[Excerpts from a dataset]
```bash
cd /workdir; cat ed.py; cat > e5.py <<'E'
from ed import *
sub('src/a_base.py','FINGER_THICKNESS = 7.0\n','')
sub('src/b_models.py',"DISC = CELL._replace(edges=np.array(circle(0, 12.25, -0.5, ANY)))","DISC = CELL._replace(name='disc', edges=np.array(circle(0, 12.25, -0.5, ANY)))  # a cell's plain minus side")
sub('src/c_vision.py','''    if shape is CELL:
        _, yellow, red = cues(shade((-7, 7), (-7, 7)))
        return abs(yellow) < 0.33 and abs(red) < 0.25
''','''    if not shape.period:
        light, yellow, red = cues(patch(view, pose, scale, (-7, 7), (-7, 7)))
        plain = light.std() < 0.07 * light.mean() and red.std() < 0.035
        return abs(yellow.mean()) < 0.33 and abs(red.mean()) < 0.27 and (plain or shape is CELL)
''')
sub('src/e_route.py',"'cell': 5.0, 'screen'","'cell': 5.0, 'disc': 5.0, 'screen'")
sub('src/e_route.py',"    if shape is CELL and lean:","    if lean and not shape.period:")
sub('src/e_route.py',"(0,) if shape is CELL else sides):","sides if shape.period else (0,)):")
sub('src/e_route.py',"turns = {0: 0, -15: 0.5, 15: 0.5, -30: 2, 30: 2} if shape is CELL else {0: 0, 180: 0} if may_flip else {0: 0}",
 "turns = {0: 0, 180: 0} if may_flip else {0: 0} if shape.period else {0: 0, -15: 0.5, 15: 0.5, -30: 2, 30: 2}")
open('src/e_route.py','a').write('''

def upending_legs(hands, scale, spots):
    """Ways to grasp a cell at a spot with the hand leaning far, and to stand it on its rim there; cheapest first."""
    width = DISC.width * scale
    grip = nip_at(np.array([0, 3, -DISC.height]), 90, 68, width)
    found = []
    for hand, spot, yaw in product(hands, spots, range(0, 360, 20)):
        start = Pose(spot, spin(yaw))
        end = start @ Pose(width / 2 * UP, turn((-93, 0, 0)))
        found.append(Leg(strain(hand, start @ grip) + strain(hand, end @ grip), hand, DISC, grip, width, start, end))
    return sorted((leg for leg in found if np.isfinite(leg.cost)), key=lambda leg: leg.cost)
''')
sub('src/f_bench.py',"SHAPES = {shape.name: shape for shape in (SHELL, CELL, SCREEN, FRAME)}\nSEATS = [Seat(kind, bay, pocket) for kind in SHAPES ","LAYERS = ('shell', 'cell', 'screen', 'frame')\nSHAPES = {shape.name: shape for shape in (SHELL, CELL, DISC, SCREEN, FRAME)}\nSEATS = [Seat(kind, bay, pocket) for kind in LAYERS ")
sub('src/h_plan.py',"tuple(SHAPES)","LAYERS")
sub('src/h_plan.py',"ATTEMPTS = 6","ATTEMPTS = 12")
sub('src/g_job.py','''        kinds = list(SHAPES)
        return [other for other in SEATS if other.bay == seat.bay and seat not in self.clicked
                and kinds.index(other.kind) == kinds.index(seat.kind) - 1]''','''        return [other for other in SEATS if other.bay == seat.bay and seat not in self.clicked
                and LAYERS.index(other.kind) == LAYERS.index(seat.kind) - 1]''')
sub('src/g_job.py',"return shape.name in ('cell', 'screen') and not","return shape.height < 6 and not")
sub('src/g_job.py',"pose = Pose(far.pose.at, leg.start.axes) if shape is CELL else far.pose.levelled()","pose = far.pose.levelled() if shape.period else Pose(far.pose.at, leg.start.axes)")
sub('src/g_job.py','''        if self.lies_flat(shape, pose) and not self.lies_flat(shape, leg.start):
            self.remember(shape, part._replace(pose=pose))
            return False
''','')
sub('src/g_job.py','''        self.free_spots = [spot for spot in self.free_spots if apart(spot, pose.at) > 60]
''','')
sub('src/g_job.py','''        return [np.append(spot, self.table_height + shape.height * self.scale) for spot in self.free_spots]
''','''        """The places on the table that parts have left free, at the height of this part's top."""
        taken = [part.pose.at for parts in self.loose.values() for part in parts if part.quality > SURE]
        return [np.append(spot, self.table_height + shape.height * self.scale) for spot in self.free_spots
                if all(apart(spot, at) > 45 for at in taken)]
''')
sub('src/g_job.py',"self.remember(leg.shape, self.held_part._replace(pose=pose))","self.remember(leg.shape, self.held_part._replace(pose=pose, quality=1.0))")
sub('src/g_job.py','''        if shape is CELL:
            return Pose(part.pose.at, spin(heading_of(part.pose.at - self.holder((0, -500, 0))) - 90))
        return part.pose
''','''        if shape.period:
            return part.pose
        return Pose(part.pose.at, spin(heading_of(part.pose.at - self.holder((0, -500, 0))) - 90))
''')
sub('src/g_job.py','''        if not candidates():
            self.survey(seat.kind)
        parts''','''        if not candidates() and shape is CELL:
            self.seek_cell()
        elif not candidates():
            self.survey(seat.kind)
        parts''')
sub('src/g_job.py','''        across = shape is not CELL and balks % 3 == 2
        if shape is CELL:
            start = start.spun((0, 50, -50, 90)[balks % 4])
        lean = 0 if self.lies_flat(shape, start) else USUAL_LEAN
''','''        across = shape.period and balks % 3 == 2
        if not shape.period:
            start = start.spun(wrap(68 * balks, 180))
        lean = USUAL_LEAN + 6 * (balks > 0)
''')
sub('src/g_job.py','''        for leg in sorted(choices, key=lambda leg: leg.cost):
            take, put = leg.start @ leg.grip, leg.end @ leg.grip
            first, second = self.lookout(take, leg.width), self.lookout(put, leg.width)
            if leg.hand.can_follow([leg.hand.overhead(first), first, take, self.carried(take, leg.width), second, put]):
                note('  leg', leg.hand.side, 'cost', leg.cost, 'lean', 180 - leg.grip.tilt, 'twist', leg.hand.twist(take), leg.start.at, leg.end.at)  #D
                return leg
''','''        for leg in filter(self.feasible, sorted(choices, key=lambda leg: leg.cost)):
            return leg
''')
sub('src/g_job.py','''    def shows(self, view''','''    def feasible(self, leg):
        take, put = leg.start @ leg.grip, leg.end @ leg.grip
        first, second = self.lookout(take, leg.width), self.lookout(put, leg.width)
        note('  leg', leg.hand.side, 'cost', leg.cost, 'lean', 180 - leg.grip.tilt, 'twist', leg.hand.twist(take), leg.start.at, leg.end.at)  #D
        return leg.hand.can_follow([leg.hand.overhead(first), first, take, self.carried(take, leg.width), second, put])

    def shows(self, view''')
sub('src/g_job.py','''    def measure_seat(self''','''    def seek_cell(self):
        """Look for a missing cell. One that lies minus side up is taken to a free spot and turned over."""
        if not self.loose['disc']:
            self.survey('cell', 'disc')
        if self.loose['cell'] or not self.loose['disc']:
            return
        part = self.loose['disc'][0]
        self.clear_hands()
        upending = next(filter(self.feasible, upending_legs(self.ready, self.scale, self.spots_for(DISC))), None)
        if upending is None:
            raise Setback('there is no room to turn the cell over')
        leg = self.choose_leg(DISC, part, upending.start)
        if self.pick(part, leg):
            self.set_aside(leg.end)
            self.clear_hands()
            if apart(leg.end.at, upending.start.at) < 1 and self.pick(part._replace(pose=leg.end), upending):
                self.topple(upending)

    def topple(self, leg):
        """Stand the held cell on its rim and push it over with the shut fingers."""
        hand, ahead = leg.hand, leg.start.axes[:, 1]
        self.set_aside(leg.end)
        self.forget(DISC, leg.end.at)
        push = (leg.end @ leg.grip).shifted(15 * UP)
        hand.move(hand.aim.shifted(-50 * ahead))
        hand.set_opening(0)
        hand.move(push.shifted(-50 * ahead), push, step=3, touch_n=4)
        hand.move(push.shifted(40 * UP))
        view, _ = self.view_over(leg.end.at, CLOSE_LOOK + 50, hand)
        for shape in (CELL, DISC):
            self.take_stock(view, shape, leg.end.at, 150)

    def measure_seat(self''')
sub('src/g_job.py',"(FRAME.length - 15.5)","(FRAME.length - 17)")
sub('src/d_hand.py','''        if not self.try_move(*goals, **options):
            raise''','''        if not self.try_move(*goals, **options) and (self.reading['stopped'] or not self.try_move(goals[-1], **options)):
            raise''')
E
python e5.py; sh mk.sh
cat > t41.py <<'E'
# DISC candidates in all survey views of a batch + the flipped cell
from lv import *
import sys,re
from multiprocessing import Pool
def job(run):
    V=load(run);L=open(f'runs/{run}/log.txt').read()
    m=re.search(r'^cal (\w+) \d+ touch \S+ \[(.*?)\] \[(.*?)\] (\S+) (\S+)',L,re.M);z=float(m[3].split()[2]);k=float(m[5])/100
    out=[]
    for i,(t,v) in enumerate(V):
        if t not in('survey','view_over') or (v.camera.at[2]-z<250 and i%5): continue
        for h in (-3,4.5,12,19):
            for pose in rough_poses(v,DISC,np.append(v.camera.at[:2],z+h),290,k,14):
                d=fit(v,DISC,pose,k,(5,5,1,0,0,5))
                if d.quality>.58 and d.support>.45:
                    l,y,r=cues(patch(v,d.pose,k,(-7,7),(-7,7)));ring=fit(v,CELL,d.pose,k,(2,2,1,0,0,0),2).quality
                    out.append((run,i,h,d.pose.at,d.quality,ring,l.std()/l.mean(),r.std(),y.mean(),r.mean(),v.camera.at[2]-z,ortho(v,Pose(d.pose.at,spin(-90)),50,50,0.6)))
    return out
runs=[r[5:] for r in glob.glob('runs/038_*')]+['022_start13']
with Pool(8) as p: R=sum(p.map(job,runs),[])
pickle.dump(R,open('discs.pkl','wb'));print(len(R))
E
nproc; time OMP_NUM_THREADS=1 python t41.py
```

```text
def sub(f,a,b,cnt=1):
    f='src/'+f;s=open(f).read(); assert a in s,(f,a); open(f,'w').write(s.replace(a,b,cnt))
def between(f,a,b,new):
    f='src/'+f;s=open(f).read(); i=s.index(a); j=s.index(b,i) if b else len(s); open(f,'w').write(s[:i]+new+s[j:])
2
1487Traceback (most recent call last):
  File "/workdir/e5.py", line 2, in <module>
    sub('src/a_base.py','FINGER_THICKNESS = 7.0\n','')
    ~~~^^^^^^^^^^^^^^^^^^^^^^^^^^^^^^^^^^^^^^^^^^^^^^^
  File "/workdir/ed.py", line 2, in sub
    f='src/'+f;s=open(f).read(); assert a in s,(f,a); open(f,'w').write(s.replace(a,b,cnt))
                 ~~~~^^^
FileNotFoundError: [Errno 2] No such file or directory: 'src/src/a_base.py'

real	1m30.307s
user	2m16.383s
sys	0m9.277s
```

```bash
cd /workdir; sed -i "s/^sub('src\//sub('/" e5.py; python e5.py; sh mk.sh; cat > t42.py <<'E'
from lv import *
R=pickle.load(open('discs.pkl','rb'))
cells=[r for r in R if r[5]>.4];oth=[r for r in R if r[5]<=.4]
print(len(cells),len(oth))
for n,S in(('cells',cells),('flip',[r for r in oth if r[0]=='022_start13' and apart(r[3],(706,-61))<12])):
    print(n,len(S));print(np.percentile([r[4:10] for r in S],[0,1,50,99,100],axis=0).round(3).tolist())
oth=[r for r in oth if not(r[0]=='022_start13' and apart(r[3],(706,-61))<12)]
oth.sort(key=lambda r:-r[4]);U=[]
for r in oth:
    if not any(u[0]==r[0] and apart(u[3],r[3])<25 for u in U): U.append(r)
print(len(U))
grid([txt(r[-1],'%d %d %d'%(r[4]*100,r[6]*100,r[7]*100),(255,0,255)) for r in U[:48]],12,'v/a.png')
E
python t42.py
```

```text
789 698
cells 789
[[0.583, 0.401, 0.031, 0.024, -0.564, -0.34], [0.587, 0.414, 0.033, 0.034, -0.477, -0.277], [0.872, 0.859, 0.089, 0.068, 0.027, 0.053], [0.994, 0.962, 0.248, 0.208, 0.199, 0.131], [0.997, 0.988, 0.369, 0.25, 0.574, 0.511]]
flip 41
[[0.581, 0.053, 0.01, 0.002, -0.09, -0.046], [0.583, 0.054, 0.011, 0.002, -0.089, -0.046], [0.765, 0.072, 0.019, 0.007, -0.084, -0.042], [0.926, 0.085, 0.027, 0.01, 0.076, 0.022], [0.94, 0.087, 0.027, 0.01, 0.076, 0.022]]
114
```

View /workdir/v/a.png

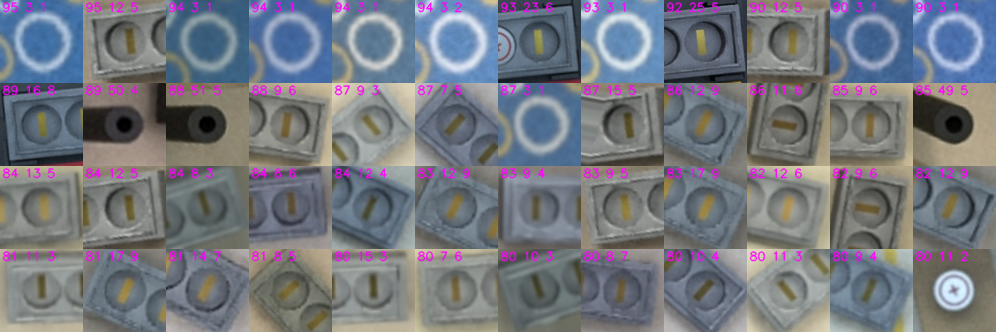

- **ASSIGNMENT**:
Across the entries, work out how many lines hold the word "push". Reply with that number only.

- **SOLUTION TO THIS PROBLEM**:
4